Western's Freedom: Legality and Legitimacy

in #goverment6 years ago (edited)


With everything that is happening in the world today, I am referring to censorship, the alienation of goods, imprisonment for drug use or tax evasion, among other problems that affect our freedoms, a need arises with respect to political power and the exercise of the powers, faculties, functions and attributions that derive from it, it is necessary to distinguish between the concept of legality and that of legitimacy.

The difference between legality and legitimacy has been a fundamental issue of political theory and law since the beginnings of human thought. To understand these concepts it is necessary to understand what the law means. At present, the Act is nothing more than a set of rules of conduct whose failure to comply with it is punishable by penalties. Whether the law corresponds to positive law or natural law.

Legality is related to the observance of and respect for the rules in force; it refers to the application of the rules laid down in positive law both for access to power and for the use and exercise of power, and for the taking of decisions and the issue and enforcement of the corresponding acts.

Legality then is everything that occurs within the legal framework given as valid by the whole social body. An act is legal when it does not violate a rule; thus, crossing the green light, throwing out the garbage according to the time stipulated by municipal regulations or not stealing from the neighbor are legal behaviors as long as they do not violate any law.

Legality is certainly an easier concept to apply since it is not as abstract as its counterpart. Sometimes we understand that certain behaviour is legal but illegitimate; for example, it may be that criticising neighbours is not a crime and therefore not "illegal"; however, we understand that it is not a legitimate act to speak ill of someone behind their back. We see that morality is not contained by the legal, but rather the opposite; and this is further complicated when we discover that sometimes the legal is opposed to what we feel is legitimate.

Legitimacy refers to the conformity between the same concepts of legality, legitimacy is associated with moral concepts since it is an abstract concept. When I refer to legitimacy, I am referring to the collective feeling, the widespread conviction in society about how and within which values it wants to be governed, which leads to the acceptance by the community of acts and decisions, in the understanding that they are in line with the prevailing set of principles.

When we reflect on where we are going as a society and realize the indirect changes we are undergoing in our ideological foundations, we realize that change is necessary and worthwhile. When we look at states threatening their citizens with taxes, which technically is theft, a way of distributing wealth, a way of taking away from those who earn their money hard to put it into the hands of those mediocre people who do not contribute to the betterment of society but live off it, we really understand what is happening and how necessary change is.

A rule, mandate or decision can be legal but illegitimate acts. A government may alienate a person's resources, by means of popular vote in a democracy making it legal, and thus be a legal government, but it may be illegitimate from the outset because it has succeeded by cheating, or it may fall into illegitimacy because of its behaviour in the exercise of command, when it abuses power and breaks with the values and principles postulated by society, or when it betrays the trust placed in it, seeking its own benefit in order to maintain a world status quo and not the will of its own people, or when it tramples on the rights and freedoms of its own people. Perhaps the most common European example today is the violation of freedoms, a clear example of Britain where the will of the people was never carried out, where privacy does not exist and where freedom of expression is increasingly censored.
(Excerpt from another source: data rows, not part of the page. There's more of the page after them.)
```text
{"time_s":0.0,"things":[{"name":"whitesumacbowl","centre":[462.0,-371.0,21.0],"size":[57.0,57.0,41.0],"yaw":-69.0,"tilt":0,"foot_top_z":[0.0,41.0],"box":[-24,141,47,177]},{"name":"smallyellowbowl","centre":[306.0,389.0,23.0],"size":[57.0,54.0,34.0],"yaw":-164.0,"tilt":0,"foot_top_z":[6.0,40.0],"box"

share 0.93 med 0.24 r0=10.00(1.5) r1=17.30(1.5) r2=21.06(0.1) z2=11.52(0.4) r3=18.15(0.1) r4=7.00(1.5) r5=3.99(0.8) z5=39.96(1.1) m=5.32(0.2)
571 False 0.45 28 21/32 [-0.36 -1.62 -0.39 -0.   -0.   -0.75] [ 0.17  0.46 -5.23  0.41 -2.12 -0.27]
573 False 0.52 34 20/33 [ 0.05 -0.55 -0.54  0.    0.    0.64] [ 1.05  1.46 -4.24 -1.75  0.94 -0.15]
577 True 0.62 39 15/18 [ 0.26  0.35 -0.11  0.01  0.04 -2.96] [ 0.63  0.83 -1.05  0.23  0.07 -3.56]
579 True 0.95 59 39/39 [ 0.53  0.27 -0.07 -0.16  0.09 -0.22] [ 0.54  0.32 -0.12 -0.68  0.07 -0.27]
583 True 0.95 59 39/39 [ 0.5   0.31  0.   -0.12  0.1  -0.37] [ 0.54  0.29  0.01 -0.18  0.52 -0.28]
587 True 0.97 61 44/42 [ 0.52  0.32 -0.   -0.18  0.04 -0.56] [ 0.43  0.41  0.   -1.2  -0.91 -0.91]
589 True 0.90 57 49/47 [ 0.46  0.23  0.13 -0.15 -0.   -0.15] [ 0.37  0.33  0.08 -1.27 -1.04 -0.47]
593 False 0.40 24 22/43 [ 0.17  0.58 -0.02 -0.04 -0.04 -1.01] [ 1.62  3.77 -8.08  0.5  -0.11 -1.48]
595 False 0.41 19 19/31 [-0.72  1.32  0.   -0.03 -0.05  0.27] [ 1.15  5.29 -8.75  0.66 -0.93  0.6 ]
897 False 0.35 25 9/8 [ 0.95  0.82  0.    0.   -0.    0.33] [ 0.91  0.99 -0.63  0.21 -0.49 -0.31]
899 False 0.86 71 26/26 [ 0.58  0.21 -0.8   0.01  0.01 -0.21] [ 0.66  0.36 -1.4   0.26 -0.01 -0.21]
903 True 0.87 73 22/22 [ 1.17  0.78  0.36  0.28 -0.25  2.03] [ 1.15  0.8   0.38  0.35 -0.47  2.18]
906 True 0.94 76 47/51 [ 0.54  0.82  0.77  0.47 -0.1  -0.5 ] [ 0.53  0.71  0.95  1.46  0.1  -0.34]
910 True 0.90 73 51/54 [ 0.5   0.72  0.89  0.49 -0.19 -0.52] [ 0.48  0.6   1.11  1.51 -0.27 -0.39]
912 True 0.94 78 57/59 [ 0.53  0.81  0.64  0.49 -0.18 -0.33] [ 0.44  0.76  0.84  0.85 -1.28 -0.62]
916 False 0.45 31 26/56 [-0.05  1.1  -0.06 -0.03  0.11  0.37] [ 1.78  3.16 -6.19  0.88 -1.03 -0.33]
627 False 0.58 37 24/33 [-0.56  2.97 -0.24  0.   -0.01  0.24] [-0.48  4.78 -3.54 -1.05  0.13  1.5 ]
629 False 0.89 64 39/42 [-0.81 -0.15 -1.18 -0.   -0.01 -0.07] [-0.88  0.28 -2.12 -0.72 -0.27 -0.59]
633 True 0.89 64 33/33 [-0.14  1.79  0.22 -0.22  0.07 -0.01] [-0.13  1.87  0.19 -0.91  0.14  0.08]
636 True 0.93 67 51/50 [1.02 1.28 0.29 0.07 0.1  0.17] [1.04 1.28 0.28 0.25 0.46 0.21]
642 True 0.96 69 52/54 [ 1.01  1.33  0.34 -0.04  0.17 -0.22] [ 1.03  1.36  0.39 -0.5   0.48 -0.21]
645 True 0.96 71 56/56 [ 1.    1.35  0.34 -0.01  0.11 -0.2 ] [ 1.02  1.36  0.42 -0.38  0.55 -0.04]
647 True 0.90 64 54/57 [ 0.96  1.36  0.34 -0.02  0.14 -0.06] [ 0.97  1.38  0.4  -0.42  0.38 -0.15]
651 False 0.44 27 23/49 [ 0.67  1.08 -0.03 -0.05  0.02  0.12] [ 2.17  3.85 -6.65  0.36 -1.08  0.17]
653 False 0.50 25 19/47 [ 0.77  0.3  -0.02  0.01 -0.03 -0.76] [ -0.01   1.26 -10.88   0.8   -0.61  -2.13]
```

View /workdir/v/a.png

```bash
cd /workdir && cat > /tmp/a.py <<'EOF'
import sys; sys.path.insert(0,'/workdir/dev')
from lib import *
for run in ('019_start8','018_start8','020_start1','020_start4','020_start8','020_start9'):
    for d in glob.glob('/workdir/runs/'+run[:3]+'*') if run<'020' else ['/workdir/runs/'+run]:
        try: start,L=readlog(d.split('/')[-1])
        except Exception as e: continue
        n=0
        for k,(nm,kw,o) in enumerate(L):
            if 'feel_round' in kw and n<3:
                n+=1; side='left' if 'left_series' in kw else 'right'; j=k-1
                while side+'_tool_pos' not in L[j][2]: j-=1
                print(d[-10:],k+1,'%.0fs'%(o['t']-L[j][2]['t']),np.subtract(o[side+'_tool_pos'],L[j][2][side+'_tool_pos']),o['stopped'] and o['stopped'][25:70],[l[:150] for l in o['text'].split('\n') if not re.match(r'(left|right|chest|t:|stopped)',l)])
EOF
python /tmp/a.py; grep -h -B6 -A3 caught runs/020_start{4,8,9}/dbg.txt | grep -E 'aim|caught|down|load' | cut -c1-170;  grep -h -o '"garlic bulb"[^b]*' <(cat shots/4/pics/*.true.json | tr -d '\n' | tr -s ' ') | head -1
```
When we look at the persecutions and violations of rights such as freedom of expression that are taking place in the West today, we understand that such acts do not shock society today, we do not care if our neighbor's freedoms are violated as long as I preserve mine, but how far will we go with this? until we are all consumed by the hand that punishes? until we follow the legal ways of the state get there? until the state will ignore legitimacy? until the state will ignore legitimacy?


Is it legitimate then for someone to oppose the laws of the state? I think most readers will agree that a man who violates these laws would not act illegitimately but would act illegally. These conflicts do not only arise when we look back or compare our systems of law with those of other cultures. Today, this conflict between legality and legitimacy is more vivid than ever and the debate is continually reopening.

It is a complex task to determine which are the inalienable individual rights that cannot be denied to any man regardless of the society in which he lives and its laws, due to the plural human cultures and traditions that coexist on our planet. However, despite this difficulty, there are also abuses that the vast majority of the world's population recognizes as such, however legal they may be: the slow extermination of the Roghinya people, the wars in the Middle East, modern slavery.

The current crisis of values in Europe has cruelly highlighted this conflict between the law and the just and legitimate. When the law condemns a person to imprisonment for having stolen a person's property, we may doubt that such a law is legitimate; but when the very people who uphold such laws pardon others who, because of their influence, social status or power, do not suffer the repercussions of their actions, we should have little doubt about the legitimacy of such laws and rulers. Therefore, just as a German citizen was morally authorized to disobey certain laws under Nazi oppression, we are today questioning our degree of obedience to laws that apply by violating basic human rights and using violence.

In short, the theoretical question of the relationship between legality and legitimacy has obvious practical and political consequences that should not be neglected in the analysis.